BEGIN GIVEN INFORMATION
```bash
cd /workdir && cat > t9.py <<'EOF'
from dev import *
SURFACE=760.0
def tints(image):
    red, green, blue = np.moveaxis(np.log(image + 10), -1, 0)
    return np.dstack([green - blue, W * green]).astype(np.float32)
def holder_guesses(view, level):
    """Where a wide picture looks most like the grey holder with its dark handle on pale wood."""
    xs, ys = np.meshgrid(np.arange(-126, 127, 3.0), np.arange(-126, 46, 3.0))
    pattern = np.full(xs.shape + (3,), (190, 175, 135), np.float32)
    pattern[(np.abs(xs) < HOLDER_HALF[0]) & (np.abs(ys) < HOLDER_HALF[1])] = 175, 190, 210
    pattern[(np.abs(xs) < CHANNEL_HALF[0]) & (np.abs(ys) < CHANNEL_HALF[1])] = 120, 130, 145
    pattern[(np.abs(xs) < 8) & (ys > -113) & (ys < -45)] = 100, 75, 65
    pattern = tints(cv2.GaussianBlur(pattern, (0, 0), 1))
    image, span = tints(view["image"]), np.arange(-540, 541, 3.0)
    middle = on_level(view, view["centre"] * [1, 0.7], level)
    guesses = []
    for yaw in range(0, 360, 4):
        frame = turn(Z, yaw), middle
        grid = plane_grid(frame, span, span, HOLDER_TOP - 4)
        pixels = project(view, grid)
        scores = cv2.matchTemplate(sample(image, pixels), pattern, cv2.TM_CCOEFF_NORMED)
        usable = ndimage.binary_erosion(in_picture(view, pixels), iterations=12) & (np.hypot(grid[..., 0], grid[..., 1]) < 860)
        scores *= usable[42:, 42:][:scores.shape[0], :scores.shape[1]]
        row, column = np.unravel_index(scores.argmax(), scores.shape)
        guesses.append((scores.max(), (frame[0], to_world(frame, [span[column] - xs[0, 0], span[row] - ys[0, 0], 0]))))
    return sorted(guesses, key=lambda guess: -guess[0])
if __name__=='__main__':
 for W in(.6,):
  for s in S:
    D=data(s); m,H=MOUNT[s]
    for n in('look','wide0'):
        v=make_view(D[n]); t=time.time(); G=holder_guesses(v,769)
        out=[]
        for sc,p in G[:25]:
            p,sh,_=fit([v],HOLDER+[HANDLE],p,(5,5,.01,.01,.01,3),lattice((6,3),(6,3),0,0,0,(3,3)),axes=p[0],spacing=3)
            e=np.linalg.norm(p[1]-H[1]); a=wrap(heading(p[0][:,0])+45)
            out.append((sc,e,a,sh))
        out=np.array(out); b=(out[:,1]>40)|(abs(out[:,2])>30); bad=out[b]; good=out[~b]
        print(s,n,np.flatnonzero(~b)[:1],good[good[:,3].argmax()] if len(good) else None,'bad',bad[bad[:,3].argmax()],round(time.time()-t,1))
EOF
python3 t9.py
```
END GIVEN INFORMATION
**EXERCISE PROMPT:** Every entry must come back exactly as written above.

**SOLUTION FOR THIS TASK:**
```bash
cd /workdir && cat > t9.py <<'EOF'
from dev import *
SURFACE=760.0
def tints(image):
    red, green, blue = np.moveaxis(np.log(image + 10), -1, 0)
    return np.dstack([green - blue, W * green]).astype(np.float32)
def holder_guesses(view, level):
    """Where a wide picture looks most like the grey holder with its dark handle on pale wood."""
    xs, ys = np.meshgrid(np.arange(-126, 127, 3.0), np.arange(-126, 46, 3.0))
    pattern = np.full(xs.shape + (3,), (190, 175, 135), np.float32)
    pattern[(np.abs(xs) < HOLDER_HALF[0]) & (np.abs(ys) < HOLDER_HALF[1])] = 175, 190, 210
    pattern[(np.abs(xs) < CHANNEL_HALF[0]) & (np.abs(ys) < CHANNEL_HALF[1])] = 120, 130, 145
    pattern[(np.abs(xs) < 8) & (ys > -113) & (ys < -45)] = 100, 75, 65
    pattern = tints(cv2.GaussianBlur(pattern, (0, 0), 1))
    image, span = tints(view["image"]), np.arange(-540, 541, 3.0)
    middle = on_level(view, view["centre"] * [1, 0.7], level)
    guesses = []
    for yaw in range(0, 360, 4):
        frame = turn(Z, yaw), middle
        grid = plane_grid(frame, span, span, HOLDER_TOP - 4)
        pixels = project(view, grid)
        scores = cv2.matchTemplate(sample(image, pixels), pattern, cv2.TM_CCOEFF_NORMED)
        usable = ndimage.binary_erosion(in_picture(view, pixels), iterations=12) & (np.hypot(grid[..., 0], grid[..., 1]) < 860)
        scores *= usable[42:, 42:][:scores.shape[0], :scores.shape[1]]
        row, column = np.unravel_index(scores.argmax(), scores.shape)
        guesses.append((scores.max(), (frame[0], to_world(frame, [span[column] - xs[0, 0], span[row] - ys[0, 0], 0]))))
    return sorted(guesses, key=lambda guess: -guess[0])
if __name__=='__main__':
 for W in(.6,):
  for s in S:
    D=data(s); m,H=MOUNT[s]
    for n in('look','wide0'):
        v=make_view(D[n]); t=time.time(); G=holder_guesses(v,769)
        out=[]
        for sc,p in G[:25]:
            p,sh,_=fit([v],HOLDER+[HANDLE],p,(5,5,.01,.01,.01,3),lattice((6,3),(6,3),0,0,0,(3,3)),axes=p[0],spacing=3)
            e=np.linalg.norm(p[1]-H[1]); a=wrap(heading(p[0][:,0])+45)
            out.append((sc,e,a,sh))
        out=np.array(out); b=(out[:,1]>40)|(abs(out[:,2])>30); bad=out[b]; good=out[~b]
        print(s,n,np.flatnonzero(~b)[:1],good[good[:,3].argmax()] if len(good) else None,'bad',bad[bad[:,3].argmax()],round(time.time()-t,1))
EOF
python3 t9.py
```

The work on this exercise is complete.